Propriété Intellectuelle : les chercheurs burkinabè outillés à la protection de leurs trouvailles

Le Ministère de la Recherche scientifique et de l’Innovation (MRSI) a organisé un atelier de formation, du 14 au 16 mai 2014 à Bobo-Dioulasso, à l’intention des chercheurs burkinabè. Il s’agissait de les former aux différents mécanismes de protection des résultats de leurs recherches d’innovations et d’inventions.

De nombreux résultats de recherches sans protection au Burkina Faso ont fait l’objet de publications dans des revues scientifiques, de communication ou d’exposition au cours des rencontres scientifiques, selon le ministère de la Recherche scientifique et de l’Innovation (MRSI). Du coup, la situation compromet les espoirs desdits chercheurs de bénéficier des retombées des résultats de leurs recherches, a déploré le MRSI. C’est pourquoi le département s’est engagé à mettre fin à cette situation à travers un atelier de formation, organisé du 14 au 16 mai 2014 à Bobo-Dioulasso, sur les mécanismes de protection des résultats de recherches au profit des chercheurs burkinabè. L’objectif est, entre autres, d’outiller les chercheurs aux mécanismes et au réflexe de la protection de leurs œuvres afin de s’assurer que toute exploitation de celles-ci leur procure des retombées en reconnaissance de leur génie. Les participants au nombre de 40, sont constitués de chercheurs, instituts de recherche, d’inventeurs et d’innovateurs indépendants, ainsi que des inventeurs et innovateurs primés lors des différentes éditions et l’appropriation. Durant les 72 heures, ils se sont penchés sur les généralités de la propriété intellectuelle, les procédures de protection des inventions ou innovations dans l’Organisation africaine de la propriété intellectuelle (OAPI), et l’exploitation de l’information brevet, ainsi que la recherche documentaire. A cela, s’ajoutent la rédaction de mémoire descriptif d’un brevet d’invention, l’importance du brevet dans le cadre de la valorisation des résultats de recherche et de la marque.
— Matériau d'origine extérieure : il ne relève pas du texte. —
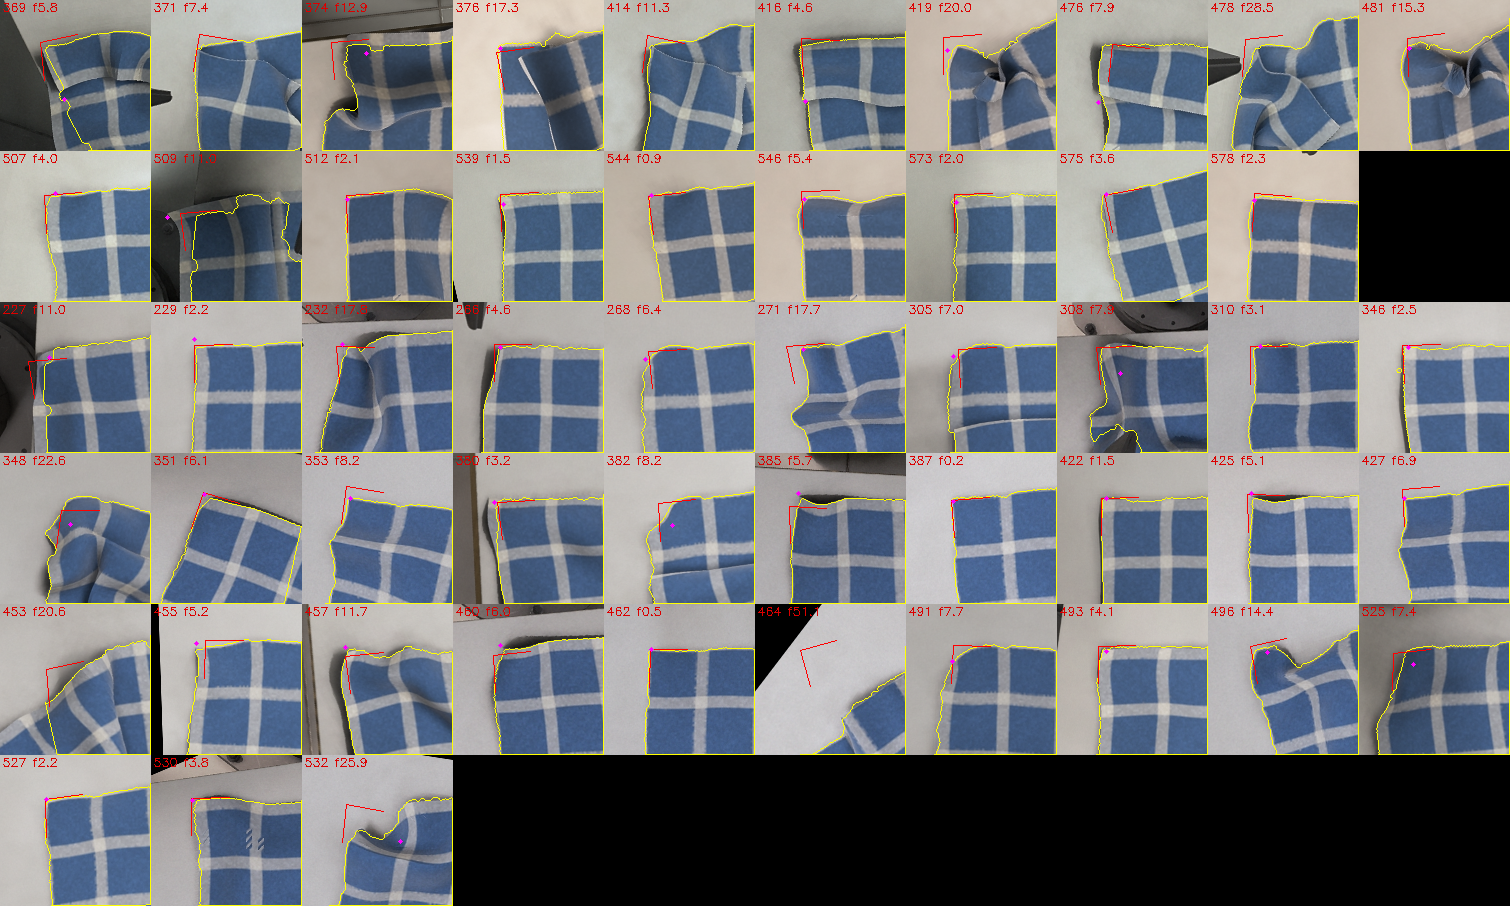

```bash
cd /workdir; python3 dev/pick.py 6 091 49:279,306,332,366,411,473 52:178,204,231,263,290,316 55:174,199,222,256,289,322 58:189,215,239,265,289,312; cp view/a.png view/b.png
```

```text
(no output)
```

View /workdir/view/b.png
Ils ont également pris connaissance des dessins et modèles industriels dans la valorisation des technologies et innovations, des entraves à l’exploitation du brevet ainsi que de la marque et de la composition d’un dossier de demande de protection pour l’obtention d’un brevet.

Une importance primordiale

Les résultats attendus sont entre autres, une parfaite connaissance de différents types de protection et de leurs implications dans la vie du chercheur, l’acquisition des principaux réflexes de la protection des résultats de la recherche. S’y ajoutent, une bonne connaissance des éléments qui composent un dossier de demande de protection et la maîtrise des principaux contrats liés à l’exploitation d’un résultat de recherche protégé. A l’ouverture des travaux, c’est au nom du secrétaire général du MRSI, que le Pr Zékiba Tarnagda, maître de recherche à l’Institut de recherche en science de la santé (IRSS), a affirmé que la propriété intellectuelle joue un rôle important dans l’ensemble du processus de valorisation des résultats de la recherche. Pour lui, la possession des droits de propriété intellectuelle s’avère primordiale dans ce monde marqué par la vive concurrence. Et de poursuivre qu’elle peut aider à convaincre les investisseurs. De plus, a dit M. Tarnagda, « elle permet de protéger et de défendre les droits des chercheurs, des inventeurs et des innovateurs tout en leur donnant une visibilité sur leurs résultats ». C’est pourquoi, a-t-il dit, une bonne maîtrise des mécanismes de protection des technologies, des inventions par l’ensemble des chercheurs est devenue indispensable pour garantir le succès de la Stratégie nationale de valorisation des technologies, des inventions et des innovations (SNTII). Il a par ailleurs précisé que la tenue du présent atelier est le fruit d’une collaboration entre le MRSI et le département en charge du Commerce à travers l’Agence nationale de valorisation des résultats de la recherche et de l’innovation (ANVAR) et le Centre national de la propriété industrielle (CNPI). Pour sa part, le directeur général du CNPI, Moussa Traoré a indiqué que la propriété intellectuelle crée non seulement les conditions d’épanouissement des talents créatifs locaux, mais également les conditions d’instauration d’un climat d’affaires propice. « C’est conscients de cette réalité que les ministères en charge du Commerce et de la Recherche scientifique, à travers l’ANVAR et le CNPI, ont décidé de conjuguer leurs efforts et expertises pour faire de la valorisation des résultats de recherche une réalité au Burkina Faso », a-t-il soutenu.